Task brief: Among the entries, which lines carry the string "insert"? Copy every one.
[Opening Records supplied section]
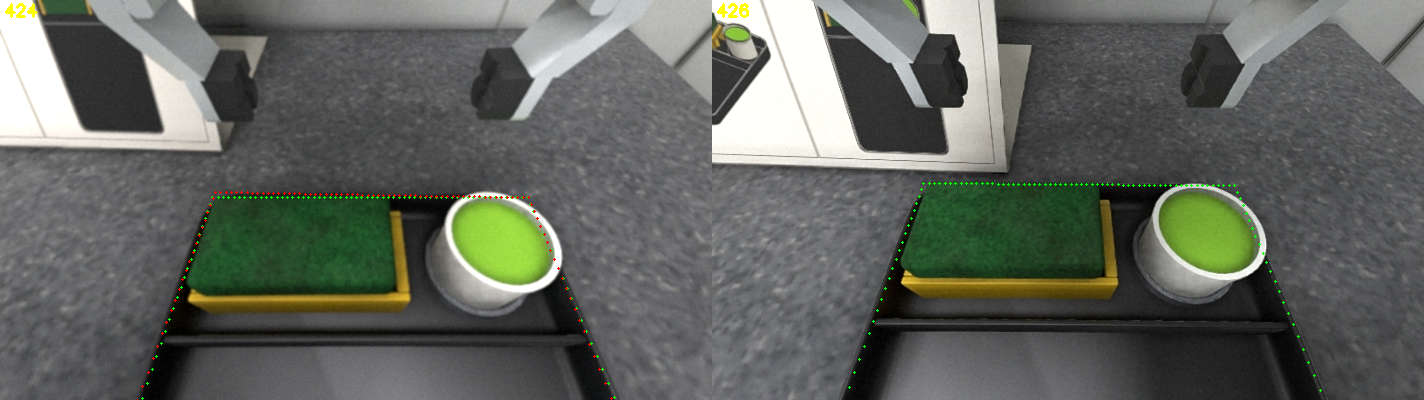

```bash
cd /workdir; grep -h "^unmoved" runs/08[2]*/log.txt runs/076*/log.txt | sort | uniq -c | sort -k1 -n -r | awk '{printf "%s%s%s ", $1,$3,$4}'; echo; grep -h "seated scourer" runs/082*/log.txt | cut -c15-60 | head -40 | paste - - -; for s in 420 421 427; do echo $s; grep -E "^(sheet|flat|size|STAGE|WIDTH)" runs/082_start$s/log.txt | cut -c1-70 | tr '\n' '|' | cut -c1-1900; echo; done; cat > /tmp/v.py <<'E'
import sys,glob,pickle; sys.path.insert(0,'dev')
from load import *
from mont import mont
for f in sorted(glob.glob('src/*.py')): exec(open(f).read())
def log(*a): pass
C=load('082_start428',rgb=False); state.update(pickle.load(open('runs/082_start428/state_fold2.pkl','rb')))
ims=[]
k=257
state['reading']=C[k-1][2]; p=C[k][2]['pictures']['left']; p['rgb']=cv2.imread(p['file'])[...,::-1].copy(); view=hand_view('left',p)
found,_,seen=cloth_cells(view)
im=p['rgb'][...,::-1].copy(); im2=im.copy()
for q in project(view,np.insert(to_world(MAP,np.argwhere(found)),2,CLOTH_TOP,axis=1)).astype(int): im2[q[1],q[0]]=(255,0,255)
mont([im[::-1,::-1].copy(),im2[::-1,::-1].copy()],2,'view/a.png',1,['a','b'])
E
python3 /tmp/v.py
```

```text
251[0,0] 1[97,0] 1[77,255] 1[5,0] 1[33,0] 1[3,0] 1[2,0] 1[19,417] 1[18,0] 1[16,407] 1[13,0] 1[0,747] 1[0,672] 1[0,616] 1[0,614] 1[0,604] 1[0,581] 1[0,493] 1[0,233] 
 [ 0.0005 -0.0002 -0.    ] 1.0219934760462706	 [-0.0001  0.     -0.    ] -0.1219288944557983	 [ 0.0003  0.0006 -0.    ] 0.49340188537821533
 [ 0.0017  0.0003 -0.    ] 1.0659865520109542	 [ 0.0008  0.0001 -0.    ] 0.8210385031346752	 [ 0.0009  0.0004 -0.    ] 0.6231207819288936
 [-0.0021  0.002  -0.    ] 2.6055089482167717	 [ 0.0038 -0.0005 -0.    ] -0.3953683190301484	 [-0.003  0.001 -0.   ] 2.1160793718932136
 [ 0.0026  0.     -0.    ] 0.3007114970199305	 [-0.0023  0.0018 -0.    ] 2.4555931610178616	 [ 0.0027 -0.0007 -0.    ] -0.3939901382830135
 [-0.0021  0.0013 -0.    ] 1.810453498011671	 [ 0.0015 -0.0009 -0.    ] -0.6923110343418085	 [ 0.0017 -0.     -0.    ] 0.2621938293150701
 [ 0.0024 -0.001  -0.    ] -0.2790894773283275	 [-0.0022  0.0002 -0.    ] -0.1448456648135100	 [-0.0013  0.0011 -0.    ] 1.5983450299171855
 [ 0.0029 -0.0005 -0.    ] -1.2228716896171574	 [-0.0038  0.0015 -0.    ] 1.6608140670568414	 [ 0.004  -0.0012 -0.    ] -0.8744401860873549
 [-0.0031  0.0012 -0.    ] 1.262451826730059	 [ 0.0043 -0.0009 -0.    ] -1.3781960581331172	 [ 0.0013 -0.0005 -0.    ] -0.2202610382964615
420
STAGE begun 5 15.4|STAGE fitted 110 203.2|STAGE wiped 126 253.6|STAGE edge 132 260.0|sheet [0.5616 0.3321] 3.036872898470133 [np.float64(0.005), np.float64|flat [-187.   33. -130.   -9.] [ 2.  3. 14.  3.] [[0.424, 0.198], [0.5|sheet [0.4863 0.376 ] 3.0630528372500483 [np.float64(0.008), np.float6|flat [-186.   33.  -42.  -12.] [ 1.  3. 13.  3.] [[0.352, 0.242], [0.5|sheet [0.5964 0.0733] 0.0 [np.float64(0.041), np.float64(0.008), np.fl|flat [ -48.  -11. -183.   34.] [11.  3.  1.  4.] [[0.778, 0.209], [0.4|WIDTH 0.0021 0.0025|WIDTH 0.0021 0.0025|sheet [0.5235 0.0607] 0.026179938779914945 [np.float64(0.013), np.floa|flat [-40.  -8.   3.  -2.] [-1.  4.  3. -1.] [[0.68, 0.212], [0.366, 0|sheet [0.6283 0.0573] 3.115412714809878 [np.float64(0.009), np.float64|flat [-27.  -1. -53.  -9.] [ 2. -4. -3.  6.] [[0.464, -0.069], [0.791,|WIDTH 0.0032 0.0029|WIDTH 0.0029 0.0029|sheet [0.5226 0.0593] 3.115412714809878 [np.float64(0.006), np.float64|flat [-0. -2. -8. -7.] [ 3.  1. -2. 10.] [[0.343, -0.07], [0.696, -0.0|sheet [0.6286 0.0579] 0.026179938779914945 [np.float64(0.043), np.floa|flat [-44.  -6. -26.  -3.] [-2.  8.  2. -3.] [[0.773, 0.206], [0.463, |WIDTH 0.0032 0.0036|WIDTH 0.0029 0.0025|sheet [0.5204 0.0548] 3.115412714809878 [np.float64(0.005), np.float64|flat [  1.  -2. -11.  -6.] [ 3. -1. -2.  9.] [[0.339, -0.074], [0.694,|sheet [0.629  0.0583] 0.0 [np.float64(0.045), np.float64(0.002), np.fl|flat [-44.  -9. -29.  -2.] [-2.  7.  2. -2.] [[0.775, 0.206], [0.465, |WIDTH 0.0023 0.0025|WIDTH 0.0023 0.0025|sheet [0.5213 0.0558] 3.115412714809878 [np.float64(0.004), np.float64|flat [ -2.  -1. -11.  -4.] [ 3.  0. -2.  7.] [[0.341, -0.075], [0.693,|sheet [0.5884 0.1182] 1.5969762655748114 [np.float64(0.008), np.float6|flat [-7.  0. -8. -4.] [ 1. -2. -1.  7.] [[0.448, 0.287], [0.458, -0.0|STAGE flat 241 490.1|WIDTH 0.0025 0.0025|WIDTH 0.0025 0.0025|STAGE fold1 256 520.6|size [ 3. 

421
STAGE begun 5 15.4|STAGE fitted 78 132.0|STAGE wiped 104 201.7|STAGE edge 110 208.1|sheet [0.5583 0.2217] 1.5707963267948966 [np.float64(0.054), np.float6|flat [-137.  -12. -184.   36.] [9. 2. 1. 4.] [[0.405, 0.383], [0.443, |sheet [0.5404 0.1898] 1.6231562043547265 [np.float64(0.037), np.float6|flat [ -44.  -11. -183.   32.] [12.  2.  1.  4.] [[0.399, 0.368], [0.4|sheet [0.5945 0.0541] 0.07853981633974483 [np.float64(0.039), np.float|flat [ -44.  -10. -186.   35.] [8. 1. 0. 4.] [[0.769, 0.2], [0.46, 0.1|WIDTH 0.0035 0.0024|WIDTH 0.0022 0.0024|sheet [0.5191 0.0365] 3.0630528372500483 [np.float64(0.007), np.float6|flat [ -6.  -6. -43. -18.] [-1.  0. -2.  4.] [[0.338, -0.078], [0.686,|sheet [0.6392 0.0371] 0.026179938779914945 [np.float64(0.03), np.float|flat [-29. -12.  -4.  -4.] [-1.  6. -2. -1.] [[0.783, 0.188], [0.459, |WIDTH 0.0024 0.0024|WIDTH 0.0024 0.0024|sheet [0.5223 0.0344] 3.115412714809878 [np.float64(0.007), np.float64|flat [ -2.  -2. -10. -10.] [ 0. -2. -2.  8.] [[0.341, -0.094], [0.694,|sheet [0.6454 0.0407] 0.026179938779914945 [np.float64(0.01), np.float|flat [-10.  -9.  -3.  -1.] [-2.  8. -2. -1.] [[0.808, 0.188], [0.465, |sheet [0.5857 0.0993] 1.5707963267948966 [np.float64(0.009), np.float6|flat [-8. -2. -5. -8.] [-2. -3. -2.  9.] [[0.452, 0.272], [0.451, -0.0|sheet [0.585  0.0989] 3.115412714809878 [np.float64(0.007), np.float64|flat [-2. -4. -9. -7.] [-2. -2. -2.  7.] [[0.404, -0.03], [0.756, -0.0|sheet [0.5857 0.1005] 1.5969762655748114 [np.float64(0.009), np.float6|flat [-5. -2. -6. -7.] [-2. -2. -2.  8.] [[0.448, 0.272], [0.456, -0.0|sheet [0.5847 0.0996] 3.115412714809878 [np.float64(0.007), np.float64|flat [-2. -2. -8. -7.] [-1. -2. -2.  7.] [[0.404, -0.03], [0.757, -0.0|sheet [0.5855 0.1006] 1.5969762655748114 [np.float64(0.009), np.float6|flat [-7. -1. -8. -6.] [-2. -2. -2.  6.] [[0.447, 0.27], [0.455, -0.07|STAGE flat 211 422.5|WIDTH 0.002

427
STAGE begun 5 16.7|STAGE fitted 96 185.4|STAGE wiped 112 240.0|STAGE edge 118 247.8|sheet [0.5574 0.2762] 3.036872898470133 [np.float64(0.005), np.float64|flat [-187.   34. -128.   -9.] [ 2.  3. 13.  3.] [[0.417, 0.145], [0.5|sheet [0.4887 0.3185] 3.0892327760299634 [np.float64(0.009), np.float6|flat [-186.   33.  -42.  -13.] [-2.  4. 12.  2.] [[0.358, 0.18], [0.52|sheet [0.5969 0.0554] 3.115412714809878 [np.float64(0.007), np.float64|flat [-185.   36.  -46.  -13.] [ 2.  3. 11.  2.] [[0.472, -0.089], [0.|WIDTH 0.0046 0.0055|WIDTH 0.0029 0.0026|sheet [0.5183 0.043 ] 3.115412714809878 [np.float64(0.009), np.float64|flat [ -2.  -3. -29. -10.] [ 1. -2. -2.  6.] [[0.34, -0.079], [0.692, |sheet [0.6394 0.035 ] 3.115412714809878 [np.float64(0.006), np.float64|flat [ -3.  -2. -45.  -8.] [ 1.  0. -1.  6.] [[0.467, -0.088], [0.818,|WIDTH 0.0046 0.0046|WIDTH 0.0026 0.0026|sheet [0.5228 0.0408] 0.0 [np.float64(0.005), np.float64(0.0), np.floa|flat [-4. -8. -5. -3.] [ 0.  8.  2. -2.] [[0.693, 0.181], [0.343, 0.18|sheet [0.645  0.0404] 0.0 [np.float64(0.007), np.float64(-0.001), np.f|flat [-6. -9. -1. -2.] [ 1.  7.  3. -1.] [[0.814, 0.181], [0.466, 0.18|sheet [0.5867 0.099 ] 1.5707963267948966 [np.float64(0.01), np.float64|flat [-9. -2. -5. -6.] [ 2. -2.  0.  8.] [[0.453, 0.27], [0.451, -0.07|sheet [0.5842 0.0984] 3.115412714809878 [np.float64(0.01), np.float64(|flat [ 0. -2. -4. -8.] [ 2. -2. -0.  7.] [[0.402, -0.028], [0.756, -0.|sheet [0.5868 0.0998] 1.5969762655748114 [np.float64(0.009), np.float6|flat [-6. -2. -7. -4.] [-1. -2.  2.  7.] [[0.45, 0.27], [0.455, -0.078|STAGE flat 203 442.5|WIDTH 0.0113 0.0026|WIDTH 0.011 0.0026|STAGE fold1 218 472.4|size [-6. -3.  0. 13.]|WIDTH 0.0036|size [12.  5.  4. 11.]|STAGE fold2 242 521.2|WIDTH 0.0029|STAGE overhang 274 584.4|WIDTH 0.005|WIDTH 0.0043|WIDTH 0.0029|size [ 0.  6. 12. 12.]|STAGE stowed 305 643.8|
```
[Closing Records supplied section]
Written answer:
import sys,glob,pickle; sys.path.insert(0,'dev')
for q in project(view,np.insert(to_world(MAP,np.argwhere(found)),2,CLOTH_TOP,axis=1)).astype(int): im2[q[1],q[0]]=(255,0,255)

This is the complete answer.